History

Cosmoe began, in a way, back in the latter half of the 1990’s. When BeOS came out, I was amazed at the clean UI, the deeply integrated multi-processing support, and the light footprint of the OS. The operating systems of the day had none of those things. I always hoped that Apple would purchase Be and adapt it for the next version of MacOS. Alas, that never happened, and due to a series of missteps and mergers that did not align well with Be’s strengths, Be and its eponymous operating system faded away. Once the dust settled from that collapse, I held out hope that BeOS would be open-sourced, but that never came to pass either.

In 2000, I got involved with an open-source operating system called Atheos, written almost completely by one man: Kurt Skauen. It was an amazing effort that captured many of the core strengths of BeOS, including a very similar class library. The Achilles heel, however, was lack of hardware compatibility. Due to having it’s own home-grown kernel, hardware support was minimal, which made it difficult to use and develop for.

Once I got the know the internals of the Atheos project well, it became clear that adapting it to run on the Linux kernel would not only be feasible, but very beneficial for developing and running it. With significant contributions from another like-minded Atheos devotee, Tom Marshall, I adapted the Atheos code to work on Linux and eventually released the first version of Cosmoe in 2002.

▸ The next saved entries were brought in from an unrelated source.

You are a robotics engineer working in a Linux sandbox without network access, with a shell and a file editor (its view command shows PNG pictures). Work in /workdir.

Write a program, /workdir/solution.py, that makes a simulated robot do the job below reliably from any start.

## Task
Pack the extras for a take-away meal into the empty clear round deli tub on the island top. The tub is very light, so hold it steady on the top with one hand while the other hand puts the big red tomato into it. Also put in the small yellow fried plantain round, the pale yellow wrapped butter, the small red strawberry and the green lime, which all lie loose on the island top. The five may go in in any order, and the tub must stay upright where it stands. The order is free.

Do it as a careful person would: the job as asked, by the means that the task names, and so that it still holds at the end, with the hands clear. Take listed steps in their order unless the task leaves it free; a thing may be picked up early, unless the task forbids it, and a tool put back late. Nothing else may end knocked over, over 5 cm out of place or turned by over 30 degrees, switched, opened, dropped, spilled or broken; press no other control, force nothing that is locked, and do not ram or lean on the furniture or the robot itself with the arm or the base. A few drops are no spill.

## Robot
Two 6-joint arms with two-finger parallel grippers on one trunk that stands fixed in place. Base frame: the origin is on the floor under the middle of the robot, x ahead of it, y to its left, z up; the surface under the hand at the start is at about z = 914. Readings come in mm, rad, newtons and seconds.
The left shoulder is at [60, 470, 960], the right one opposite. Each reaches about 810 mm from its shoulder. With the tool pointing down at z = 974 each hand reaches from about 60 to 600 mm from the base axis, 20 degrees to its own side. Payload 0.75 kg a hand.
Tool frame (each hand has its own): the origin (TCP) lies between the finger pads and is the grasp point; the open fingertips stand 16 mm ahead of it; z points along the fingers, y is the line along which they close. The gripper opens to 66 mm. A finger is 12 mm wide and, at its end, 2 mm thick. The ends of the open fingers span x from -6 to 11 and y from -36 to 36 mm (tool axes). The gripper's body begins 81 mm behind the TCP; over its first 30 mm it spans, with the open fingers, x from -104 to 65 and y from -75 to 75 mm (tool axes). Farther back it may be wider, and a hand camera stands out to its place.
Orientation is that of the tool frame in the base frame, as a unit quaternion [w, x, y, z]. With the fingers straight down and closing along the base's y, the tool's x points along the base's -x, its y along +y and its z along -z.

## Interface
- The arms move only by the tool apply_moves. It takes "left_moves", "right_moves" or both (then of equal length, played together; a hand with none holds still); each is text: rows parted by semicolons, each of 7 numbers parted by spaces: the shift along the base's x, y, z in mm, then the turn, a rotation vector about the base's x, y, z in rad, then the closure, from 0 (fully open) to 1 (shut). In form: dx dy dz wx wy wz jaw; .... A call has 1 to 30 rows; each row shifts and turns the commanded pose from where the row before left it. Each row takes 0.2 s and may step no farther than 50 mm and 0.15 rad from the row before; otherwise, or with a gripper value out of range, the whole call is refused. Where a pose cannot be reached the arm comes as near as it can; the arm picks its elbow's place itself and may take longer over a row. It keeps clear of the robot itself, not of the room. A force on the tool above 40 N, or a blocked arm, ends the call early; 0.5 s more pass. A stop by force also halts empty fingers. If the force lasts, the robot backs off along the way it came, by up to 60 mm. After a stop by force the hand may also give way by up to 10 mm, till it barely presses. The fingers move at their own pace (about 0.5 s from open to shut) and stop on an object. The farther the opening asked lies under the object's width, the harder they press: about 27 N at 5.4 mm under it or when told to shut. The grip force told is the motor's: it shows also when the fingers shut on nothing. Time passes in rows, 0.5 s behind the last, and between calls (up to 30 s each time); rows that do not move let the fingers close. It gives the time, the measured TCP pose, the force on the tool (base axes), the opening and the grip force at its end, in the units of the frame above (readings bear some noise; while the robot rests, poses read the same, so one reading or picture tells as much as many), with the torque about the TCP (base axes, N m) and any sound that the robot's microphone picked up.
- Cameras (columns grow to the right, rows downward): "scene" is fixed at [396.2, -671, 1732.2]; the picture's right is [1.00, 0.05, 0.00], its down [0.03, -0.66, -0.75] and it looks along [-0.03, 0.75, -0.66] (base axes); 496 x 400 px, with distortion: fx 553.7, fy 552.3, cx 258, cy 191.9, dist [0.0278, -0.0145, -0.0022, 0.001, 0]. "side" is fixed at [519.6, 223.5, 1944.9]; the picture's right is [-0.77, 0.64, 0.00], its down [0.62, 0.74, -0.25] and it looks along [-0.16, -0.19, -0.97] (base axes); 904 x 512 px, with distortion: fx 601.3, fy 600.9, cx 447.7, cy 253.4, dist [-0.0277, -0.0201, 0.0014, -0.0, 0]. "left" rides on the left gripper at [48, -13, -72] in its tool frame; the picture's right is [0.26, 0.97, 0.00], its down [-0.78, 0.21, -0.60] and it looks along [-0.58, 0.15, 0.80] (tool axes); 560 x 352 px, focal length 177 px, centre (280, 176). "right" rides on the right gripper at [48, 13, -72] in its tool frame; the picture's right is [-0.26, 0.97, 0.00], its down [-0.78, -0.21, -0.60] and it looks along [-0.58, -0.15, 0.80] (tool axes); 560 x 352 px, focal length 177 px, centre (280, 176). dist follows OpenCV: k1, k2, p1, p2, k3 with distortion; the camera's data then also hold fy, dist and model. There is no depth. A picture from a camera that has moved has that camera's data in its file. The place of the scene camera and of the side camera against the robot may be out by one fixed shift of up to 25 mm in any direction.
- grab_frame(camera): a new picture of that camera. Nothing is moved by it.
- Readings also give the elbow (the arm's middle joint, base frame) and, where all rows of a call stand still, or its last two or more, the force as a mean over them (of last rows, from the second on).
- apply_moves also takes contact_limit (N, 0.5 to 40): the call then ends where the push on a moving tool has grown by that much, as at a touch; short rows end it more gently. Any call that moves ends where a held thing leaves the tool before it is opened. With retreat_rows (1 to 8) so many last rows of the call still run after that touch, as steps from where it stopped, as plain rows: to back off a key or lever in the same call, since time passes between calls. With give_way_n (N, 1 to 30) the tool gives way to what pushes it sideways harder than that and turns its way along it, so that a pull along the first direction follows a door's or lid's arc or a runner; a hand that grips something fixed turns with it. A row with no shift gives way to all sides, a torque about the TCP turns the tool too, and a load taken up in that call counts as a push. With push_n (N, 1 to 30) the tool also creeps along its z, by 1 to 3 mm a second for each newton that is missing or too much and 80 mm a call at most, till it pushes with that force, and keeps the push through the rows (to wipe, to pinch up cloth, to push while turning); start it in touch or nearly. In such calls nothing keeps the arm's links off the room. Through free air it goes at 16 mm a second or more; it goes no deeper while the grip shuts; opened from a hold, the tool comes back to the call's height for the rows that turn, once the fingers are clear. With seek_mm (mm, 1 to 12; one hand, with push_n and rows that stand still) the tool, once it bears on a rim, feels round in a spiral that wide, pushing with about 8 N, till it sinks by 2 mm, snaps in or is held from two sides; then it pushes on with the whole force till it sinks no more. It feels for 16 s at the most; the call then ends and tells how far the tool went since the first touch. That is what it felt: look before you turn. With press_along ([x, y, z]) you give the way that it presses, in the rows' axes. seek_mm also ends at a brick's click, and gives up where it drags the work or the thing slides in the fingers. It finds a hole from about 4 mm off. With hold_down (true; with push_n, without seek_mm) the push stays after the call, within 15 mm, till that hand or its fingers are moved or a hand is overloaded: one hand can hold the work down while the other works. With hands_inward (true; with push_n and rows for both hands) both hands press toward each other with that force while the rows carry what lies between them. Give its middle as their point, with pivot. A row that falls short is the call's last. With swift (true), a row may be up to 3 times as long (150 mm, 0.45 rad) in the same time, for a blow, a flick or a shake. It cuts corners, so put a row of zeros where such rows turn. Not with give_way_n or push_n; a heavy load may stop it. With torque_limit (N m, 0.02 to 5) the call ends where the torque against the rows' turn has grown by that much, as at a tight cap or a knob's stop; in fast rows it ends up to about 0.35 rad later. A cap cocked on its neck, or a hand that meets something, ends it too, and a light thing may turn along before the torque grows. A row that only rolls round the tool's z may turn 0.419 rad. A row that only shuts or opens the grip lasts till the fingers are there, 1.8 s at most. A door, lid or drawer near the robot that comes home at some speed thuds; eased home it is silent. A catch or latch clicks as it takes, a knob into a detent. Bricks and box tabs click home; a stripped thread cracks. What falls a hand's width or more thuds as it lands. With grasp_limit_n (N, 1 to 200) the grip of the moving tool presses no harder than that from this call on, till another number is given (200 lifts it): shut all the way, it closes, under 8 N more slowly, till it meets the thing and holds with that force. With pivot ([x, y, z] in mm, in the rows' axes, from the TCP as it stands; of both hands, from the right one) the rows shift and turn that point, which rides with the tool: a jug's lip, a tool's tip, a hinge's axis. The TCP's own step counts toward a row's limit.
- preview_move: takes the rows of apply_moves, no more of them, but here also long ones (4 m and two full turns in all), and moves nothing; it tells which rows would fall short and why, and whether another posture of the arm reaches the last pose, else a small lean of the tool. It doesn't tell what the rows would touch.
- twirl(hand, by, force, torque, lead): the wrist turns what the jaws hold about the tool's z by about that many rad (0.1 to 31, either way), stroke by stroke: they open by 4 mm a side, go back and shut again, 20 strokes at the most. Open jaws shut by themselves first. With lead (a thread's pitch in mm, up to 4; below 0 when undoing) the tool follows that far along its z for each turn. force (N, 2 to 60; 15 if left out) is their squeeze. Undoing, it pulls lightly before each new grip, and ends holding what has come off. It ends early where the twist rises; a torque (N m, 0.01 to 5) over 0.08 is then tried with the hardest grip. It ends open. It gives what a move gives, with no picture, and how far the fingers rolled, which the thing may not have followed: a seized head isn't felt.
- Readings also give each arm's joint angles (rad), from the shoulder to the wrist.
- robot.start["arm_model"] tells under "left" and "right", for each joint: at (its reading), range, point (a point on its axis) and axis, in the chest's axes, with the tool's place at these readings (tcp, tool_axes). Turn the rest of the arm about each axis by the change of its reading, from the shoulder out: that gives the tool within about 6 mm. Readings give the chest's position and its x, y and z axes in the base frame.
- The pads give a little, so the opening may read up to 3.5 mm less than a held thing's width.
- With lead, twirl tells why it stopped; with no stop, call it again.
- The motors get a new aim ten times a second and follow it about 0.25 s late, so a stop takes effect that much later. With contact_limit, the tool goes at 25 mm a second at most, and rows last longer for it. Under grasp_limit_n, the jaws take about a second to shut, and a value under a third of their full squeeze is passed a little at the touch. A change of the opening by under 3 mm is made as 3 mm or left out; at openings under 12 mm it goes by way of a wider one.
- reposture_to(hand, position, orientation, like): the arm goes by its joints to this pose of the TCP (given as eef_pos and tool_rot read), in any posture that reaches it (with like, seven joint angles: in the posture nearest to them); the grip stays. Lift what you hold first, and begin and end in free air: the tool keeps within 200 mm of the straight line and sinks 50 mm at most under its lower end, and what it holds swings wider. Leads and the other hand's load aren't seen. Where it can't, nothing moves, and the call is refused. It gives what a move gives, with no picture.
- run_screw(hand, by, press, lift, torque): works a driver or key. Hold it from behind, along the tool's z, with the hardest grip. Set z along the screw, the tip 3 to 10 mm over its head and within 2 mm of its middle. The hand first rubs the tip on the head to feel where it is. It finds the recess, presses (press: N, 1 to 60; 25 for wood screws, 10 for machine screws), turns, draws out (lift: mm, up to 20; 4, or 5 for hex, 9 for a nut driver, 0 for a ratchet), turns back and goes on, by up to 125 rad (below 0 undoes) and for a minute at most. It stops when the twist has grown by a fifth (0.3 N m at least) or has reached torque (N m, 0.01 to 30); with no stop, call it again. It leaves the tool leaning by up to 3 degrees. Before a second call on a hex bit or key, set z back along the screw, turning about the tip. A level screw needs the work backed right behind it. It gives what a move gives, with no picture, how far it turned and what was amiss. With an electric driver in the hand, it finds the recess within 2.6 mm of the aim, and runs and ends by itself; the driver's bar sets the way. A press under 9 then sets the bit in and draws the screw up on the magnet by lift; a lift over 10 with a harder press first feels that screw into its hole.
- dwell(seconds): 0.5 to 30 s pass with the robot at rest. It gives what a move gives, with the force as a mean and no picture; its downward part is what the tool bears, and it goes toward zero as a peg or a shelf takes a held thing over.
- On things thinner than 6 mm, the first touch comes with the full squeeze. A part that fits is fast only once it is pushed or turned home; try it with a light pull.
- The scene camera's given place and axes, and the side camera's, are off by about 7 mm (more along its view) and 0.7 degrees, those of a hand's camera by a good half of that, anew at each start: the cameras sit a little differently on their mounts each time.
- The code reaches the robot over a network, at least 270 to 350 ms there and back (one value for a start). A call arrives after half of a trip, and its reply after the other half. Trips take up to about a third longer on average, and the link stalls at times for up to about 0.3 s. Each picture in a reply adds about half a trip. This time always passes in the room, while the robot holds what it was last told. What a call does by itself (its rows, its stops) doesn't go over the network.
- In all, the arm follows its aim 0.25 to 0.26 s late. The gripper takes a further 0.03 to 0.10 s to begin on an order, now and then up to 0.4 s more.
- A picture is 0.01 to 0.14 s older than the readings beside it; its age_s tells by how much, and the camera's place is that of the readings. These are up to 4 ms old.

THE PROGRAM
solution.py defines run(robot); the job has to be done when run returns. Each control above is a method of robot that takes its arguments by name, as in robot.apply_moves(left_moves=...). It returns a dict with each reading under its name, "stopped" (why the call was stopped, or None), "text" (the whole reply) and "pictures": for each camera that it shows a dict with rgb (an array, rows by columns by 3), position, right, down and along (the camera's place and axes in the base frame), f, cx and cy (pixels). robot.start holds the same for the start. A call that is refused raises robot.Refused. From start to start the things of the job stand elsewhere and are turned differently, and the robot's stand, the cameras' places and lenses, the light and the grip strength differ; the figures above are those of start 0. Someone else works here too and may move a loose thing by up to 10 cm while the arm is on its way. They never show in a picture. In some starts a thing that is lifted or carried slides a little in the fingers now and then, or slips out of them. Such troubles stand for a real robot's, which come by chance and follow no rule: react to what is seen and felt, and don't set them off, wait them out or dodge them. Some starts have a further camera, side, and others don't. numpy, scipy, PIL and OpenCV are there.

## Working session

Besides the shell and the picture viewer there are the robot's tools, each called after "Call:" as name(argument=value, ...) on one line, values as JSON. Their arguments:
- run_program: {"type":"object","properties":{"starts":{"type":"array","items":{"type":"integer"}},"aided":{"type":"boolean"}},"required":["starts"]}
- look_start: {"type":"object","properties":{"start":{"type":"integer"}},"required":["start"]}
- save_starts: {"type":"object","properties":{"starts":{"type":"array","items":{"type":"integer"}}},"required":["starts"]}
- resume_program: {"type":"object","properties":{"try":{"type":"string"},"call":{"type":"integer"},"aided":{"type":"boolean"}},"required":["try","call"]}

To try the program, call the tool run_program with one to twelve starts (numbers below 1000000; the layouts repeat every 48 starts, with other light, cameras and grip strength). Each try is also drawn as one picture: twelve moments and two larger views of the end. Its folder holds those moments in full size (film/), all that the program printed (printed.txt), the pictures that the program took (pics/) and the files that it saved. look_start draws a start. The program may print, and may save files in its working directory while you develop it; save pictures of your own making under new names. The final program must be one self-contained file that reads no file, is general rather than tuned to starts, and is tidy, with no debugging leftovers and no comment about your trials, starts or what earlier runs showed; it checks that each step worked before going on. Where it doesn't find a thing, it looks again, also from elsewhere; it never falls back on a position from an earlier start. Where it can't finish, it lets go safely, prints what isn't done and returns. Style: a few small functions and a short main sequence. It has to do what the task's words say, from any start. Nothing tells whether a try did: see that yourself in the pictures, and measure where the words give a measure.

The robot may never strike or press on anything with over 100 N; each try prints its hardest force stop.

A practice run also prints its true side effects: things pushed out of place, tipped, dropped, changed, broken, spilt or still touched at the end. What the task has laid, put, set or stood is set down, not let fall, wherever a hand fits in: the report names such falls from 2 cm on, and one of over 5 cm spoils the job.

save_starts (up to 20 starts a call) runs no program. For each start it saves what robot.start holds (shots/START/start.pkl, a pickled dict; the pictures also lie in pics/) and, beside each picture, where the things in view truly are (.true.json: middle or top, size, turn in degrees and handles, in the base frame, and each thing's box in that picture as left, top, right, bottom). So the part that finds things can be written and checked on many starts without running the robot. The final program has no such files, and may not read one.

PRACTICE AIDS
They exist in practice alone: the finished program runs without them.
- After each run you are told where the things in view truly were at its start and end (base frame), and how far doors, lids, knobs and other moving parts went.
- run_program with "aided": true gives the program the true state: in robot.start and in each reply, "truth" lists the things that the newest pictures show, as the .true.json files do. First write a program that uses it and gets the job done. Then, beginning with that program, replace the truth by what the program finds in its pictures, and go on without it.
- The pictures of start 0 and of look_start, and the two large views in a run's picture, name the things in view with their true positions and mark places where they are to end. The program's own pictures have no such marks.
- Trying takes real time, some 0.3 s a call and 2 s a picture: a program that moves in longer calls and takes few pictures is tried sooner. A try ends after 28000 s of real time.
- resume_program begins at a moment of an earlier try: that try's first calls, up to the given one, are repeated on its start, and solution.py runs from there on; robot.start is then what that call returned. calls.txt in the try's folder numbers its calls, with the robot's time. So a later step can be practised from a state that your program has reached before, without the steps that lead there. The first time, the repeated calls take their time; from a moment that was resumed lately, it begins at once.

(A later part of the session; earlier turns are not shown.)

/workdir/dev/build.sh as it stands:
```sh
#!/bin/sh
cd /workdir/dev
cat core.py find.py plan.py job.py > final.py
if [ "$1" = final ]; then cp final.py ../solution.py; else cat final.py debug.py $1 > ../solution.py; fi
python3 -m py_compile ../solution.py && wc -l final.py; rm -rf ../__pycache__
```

Not long after, Kurt Skauen ceased all work Atheos, so the Atheos/Cosmoe synergy came to a halt. However, another similar project had recently started: OpenBeOS. As the name implied, their goal was to create an open-source clone of BeOS. With the Atheos project seemingly dead, and this new project picking up steam, it made sense to align Cosmoe with them going forward. Even better, whereas Atheos was somewhat BeOS-like, OpenBeOS aimed for perfect source and binary compatibility. Given that I had already started moving Cosmoe in that direction, this was a welcome sign of things to come.

Things progressed quickly for both projects, and there was nice collaboration. Since I had the luxury of working on Linux and using newer versions of the gcc compiler, I was able to root out compile issues before they hit the much larger OpenBeOS project. And of course Cosmoe benefited greatly from their continuous development of the Be class libraries.

My family had also been progressing quickly, and by 2007, I found myself with 5 children under the age of 10! That’s when I hit a wall. I had no free time left to devote to Cosmoe, and decided to set aside Cosmoe to focus on my family and my sanity.

In mid-2024, my 3rd son Joshua, not even born when I started this project but who is now in college studying to be a programmer himself, had some questions about operating systems. I decided to dust off Cosmoe and see if I could get it running again, to show him what I had worked on. At first it would only compile and run on extremely old 32-bit versions of Mandrake Linux from 2007. But I had caught the bug again. Not only had I forgotten how fun Cosmoe was to program, but the intervening 17 years of progress made by OpenBeOS (now Haiku) made the certain aspects of this revival come at lightning speed. Day by day, week by week, I got it running on newer versions of Linux, and re-synchronized it with ever-more-recent releases of Haiku. After about 2 months of late-night effort, I had a version of Cosmoe that was 64-bit compatible, ran on multiple modern Linux releases, and was almost completely up-to-date with the latest Haiku source changes.